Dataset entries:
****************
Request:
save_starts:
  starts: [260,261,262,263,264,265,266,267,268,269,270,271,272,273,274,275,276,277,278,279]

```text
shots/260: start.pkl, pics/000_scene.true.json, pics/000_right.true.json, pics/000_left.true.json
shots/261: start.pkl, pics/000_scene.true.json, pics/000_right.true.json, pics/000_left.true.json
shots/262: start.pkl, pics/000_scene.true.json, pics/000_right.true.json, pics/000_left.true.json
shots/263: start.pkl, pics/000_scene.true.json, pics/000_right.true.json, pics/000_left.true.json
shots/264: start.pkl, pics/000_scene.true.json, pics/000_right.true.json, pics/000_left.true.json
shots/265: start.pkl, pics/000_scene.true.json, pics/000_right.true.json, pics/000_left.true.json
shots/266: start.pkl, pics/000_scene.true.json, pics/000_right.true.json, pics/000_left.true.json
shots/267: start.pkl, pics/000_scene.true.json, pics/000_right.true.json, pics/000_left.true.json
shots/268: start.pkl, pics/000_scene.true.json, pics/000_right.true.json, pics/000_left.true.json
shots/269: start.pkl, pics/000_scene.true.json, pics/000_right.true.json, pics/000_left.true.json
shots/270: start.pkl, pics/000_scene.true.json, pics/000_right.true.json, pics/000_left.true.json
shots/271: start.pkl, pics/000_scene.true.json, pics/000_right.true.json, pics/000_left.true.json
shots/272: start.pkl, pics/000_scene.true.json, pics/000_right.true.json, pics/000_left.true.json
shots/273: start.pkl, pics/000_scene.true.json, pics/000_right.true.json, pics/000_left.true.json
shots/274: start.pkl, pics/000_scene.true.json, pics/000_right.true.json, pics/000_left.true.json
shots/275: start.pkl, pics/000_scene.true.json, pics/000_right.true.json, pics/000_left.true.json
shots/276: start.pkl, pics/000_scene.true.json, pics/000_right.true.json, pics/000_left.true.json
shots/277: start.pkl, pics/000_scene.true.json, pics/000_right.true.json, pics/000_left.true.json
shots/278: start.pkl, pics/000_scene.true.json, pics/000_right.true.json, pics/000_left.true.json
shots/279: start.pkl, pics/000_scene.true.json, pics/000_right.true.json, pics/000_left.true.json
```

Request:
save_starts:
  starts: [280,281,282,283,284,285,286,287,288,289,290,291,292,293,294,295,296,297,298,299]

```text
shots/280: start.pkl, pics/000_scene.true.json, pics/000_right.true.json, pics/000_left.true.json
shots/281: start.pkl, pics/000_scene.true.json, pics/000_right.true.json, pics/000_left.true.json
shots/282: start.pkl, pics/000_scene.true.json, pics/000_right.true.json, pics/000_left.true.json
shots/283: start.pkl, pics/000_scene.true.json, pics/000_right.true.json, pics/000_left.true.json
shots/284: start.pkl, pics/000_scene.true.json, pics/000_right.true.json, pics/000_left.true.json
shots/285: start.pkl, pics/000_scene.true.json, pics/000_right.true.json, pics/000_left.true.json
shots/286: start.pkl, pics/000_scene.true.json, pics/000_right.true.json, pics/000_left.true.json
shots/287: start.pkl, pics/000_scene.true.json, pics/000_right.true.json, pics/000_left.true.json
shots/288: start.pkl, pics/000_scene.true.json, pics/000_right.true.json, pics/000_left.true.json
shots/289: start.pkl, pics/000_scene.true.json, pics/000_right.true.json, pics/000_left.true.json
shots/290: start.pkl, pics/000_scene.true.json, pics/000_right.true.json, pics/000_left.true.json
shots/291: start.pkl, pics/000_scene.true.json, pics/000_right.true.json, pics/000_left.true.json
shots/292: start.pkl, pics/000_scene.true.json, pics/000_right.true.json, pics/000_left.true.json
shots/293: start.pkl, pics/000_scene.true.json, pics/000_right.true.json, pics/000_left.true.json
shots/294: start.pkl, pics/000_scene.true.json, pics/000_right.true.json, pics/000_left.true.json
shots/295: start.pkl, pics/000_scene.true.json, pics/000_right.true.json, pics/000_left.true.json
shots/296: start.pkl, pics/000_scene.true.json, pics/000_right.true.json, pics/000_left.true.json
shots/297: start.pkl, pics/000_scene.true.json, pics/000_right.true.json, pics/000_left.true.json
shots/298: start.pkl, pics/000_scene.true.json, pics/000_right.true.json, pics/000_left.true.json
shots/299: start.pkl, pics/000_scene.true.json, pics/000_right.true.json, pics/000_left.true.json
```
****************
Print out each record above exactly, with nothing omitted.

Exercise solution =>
Request:
save_starts:
  starts: [260,261,262,263,264,265,266,267,268,269,270,271,272,273,274,275,276,277,278,279]

```text
shots/260: start.pkl, pics/000_scene.true.json, pics/000_right.true.json, pics/000_left.true.json
shots/261: start.pkl, pics/000_scene.true.json, pics/000_right.true.json, pics/000_left.true.json
shots/262: start.pkl, pics/000_scene.true.json, pics/000_right.true.json, pics/000_left.true.json
shots/263: start.pkl, pics/000_scene.true.json, pics/000_right.true.json, pics/000_left.true.json
shots/264: start.pkl, pics/000_scene.true.json, pics/000_right.true.json, pics/000_left.true.json
shots/265: start.pkl, pics/000_scene.true.json, pics/000_right.true.json, pics/000_left.true.json
shots/266: start.pkl, pics/000_scene.true.json, pics/000_right.true.json, pics/000_left.true.json
shots/267: start.pkl, pics/000_scene.true.json, pics/000_right.true.json, pics/000_left.true.json
shots/268: start.pkl, pics/000_scene.true.json, pics/000_right.true.json, pics/000_left.true.json
shots/269: start.pkl, pics/000_scene.true.json, pics/000_right.true.json, pics/000_left.true.json
shots/270: start.pkl, pics/000_scene.true.json, pics/000_right.true.json, pics/000_left.true.json
shots/271: start.pkl, pics/000_scene.true.json, pics/000_right.true.json, pics/000_left.true.json
shots/272: start.pkl, pics/000_scene.true.json, pics/000_right.true.json, pics/000_left.true.json
shots/273: start.pkl, pics/000_scene.true.json, pics/000_right.true.json, pics/000_left.true.json
shots/274: start.pkl, pics/000_scene.true.json, pics/000_right.true.json, pics/000_left.true.json
shots/275: start.pkl, pics/000_scene.true.json, pics/000_right.true.json, pics/000_left.true.json
shots/276: start.pkl, pics/000_scene.true.json, pics/000_right.true.json, pics/000_left.true.json
shots/277: start.pkl, pics/000_scene.true.json, pics/000_right.true.json, pics/000_left.true.json
shots/278: start.pkl, pics/000_scene.true.json, pics/000_right.true.json, pics/000_left.true.json
shots/279: start.pkl, pics/000_scene.true.json, pics/000_right.true.json, pics/000_left.true.json
```

Request:
save_starts:
  starts: [280,281,282,283,284,285,286,287,288,289,290,291,292,293,294,295,296,297,298,299]

```text
shots/280: start.pkl, pics/000_scene.true.json, pics/000_right.true.json, pics/000_left.true.json
shots/281: start.pkl, pics/000_scene.true.json, pics/000_right.true.json, pics/000_left.true.json
shots/282: start.pkl, pics/000_scene.true.json, pics/000_right.true.json, pics/000_left.true.json
shots/283: start.pkl, pics/000_scene.true.json, pics/000_right.true.json, pics/000_left.true.json
shots/284: start.pkl, pics/000_scene.true.json, pics/000_right.true.json, pics/000_left.true.json
shots/285: start.pkl, pics/000_scene.true.json, pics/000_right.true.json, pics/000_left.true.json
shots/286: start.pkl, pics/000_scene.true.json, pics/000_right.true.json, pics/000_left.true.json
shots/287: start.pkl, pics/000_scene.true.json, pics/000_right.true.json, pics/000_left.true.json
shots/288: start.pkl, pics/000_scene.true.json, pics/000_right.true.json, pics/000_left.true.json
shots/289: start.pkl, pics/000_scene.true.json, pics/000_right.true.json, pics/000_left.true.json
shots/290: start.pkl, pics/000_scene.true.json, pics/000_right.true.json, pics/000_left.true.json
shots/291: start.pkl, pics/000_scene.true.json, pics/000_right.true.json, pics/000_left.true.json
shots/292: start.pkl, pics/000_scene.true.json, pics/000_right.true.json, pics/000_left.true.json
shots/293: start.pkl, pics/000_scene.true.json, pics/000_right.true.json, pics/000_left.true.json
shots/294: start.pkl, pics/000_scene.true.json, pics/000_right.true.json, pics/000_left.true.json
shots/295: start.pkl, pics/000_scene.true.json, pics/000_right.true.json, pics/000_left.true.json
shots/296: start.pkl, pics/000_scene.true.json, pics/000_right.true.json, pics/000_left.true.json
shots/297: start.pkl, pics/000_scene.true.json, pics/000_right.true.json, pics/000_left.true.json
shots/298: start.pkl, pics/000_scene.true.json, pics/000_right.true.json, pics/000_left.true.json
shots/299: start.pkl, pics/000_scene.true.json, pics/000_right.true.json, pics/000_left.true.json
```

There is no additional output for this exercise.